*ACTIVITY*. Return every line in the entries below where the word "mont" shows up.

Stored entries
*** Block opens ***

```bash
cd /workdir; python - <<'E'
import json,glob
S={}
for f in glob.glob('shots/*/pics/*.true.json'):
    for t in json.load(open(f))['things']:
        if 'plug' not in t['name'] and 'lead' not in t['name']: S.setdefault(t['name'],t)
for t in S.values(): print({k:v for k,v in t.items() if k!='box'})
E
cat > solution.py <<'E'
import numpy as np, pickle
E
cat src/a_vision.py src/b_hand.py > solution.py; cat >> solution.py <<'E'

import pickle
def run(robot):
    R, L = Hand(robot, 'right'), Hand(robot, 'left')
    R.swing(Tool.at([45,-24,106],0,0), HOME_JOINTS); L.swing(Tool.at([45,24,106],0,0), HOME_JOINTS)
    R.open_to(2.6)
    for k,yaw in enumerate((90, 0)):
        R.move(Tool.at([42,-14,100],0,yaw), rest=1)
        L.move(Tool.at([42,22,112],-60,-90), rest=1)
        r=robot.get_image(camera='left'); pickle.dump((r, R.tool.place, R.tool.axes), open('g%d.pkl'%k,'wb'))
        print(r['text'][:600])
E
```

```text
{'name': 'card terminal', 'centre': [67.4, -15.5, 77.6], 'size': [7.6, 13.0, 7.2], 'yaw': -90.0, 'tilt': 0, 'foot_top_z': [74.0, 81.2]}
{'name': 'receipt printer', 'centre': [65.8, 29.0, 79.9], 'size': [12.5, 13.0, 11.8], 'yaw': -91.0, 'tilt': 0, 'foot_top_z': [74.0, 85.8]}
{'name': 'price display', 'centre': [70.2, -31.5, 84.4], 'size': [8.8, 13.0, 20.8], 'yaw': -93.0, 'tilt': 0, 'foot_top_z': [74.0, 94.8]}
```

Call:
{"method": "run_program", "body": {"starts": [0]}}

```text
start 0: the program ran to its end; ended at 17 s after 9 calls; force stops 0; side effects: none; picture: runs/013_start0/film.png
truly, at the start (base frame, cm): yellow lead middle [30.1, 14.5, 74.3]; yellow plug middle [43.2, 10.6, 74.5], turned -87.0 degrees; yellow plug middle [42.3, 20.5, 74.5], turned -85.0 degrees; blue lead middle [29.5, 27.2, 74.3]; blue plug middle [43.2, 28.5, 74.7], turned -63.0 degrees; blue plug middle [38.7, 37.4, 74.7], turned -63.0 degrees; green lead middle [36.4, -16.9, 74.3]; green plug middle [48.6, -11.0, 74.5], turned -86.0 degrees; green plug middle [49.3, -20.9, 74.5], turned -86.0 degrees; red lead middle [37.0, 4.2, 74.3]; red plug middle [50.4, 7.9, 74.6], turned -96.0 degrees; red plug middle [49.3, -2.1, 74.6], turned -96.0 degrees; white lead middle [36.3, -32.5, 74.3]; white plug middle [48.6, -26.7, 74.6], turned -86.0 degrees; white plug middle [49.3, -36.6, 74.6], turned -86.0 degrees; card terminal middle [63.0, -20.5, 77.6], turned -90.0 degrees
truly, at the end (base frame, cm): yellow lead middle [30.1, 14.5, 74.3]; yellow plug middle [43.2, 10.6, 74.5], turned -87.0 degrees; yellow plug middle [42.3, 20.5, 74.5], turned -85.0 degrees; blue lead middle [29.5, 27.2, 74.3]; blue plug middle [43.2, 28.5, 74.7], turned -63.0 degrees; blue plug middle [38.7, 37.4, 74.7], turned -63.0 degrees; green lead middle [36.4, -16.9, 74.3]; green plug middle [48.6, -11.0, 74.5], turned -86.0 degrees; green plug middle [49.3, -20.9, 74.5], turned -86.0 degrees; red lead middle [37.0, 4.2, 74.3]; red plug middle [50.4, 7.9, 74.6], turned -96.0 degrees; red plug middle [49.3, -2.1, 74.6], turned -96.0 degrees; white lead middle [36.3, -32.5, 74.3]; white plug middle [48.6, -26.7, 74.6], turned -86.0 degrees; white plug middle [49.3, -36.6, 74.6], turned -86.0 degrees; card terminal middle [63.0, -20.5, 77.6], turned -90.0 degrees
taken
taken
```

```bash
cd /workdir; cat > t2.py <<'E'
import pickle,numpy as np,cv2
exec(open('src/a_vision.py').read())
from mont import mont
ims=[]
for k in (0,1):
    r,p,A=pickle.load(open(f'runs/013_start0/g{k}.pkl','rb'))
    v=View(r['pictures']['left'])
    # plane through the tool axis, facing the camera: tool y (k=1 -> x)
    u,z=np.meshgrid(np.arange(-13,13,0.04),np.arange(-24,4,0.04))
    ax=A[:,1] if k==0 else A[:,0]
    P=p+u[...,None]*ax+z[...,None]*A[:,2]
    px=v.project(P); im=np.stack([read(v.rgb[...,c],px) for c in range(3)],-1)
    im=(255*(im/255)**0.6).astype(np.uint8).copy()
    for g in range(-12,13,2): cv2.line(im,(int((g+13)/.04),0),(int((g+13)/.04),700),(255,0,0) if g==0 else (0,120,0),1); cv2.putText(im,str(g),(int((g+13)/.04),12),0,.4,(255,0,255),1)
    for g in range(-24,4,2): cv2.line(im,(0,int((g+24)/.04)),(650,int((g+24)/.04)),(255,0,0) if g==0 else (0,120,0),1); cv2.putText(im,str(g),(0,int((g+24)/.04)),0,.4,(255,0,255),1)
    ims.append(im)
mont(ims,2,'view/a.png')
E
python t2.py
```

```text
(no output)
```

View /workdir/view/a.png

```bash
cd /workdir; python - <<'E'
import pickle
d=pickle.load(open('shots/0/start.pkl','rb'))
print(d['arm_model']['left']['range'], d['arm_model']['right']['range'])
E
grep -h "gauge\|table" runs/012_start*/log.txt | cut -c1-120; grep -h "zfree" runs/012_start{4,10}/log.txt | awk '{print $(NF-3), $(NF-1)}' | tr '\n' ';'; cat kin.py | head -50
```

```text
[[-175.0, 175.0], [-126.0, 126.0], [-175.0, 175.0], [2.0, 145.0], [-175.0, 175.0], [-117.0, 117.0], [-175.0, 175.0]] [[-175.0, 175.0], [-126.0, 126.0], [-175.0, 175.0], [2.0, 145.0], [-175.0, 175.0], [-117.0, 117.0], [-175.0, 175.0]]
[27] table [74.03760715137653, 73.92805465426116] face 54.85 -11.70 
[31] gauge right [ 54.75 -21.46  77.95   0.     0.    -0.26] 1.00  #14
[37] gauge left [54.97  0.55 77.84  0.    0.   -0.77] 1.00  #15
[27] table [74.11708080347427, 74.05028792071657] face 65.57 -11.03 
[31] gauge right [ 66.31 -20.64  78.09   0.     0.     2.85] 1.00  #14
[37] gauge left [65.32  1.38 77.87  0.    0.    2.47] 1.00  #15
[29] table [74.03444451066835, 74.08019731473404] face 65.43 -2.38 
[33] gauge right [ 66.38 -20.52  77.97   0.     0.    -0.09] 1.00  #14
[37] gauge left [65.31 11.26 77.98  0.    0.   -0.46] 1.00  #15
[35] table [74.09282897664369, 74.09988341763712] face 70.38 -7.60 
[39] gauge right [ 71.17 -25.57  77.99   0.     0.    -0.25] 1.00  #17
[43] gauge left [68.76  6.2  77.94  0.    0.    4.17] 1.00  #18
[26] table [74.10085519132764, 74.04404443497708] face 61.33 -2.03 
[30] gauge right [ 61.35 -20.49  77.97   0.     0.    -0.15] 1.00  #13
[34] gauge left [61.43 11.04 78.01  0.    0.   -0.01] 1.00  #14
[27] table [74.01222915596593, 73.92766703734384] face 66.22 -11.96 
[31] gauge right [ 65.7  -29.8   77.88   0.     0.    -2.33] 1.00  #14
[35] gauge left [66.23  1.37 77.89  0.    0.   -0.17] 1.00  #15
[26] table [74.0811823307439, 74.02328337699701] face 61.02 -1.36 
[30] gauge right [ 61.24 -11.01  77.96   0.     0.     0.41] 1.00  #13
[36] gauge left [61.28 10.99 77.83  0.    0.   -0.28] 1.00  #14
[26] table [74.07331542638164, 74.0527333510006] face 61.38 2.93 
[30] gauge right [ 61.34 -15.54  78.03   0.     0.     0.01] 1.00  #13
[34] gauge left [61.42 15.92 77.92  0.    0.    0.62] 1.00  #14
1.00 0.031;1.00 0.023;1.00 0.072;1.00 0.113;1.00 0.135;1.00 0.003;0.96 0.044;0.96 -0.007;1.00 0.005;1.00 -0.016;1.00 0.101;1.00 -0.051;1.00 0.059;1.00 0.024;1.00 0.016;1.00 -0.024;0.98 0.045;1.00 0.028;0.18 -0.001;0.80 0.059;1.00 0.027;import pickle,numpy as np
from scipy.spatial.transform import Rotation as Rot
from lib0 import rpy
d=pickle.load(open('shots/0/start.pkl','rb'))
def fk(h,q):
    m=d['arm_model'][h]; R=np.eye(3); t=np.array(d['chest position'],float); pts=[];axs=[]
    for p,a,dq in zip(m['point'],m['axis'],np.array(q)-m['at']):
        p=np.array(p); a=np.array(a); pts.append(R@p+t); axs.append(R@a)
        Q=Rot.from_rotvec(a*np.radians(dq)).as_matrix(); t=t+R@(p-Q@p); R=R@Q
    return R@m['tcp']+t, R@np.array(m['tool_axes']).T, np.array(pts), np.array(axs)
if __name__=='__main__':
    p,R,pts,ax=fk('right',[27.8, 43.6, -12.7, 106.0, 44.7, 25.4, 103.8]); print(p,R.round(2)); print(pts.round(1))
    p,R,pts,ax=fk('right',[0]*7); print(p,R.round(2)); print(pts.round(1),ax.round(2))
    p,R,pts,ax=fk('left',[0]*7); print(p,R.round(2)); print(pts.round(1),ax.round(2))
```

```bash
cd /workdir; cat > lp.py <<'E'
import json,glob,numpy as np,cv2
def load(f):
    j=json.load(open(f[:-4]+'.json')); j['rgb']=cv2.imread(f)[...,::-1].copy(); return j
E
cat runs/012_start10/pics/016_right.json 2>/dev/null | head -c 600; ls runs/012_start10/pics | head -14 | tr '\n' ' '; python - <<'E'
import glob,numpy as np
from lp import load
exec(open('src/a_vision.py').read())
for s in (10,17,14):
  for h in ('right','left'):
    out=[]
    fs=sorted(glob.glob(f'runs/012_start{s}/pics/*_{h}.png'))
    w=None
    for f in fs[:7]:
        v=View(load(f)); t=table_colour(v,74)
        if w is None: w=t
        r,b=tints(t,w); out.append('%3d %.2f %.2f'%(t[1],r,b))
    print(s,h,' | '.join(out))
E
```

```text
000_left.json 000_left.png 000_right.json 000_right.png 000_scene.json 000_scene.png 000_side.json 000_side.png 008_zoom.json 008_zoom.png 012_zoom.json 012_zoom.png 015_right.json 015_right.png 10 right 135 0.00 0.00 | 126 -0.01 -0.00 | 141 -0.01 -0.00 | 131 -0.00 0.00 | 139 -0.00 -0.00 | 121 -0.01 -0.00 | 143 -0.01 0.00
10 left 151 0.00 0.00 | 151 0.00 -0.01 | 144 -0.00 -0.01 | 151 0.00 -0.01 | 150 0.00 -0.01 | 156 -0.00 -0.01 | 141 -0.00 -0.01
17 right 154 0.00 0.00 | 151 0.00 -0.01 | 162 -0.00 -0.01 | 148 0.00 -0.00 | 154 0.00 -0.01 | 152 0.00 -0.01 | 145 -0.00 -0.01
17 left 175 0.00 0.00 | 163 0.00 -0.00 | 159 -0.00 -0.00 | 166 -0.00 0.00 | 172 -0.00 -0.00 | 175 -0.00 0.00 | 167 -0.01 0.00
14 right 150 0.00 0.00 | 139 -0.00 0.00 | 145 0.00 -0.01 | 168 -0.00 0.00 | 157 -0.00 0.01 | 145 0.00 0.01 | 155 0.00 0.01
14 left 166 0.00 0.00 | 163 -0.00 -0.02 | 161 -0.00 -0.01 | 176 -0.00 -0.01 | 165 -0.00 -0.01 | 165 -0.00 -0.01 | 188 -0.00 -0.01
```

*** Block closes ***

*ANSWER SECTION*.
from mont import mont
mont(ims,2,'view/a.png')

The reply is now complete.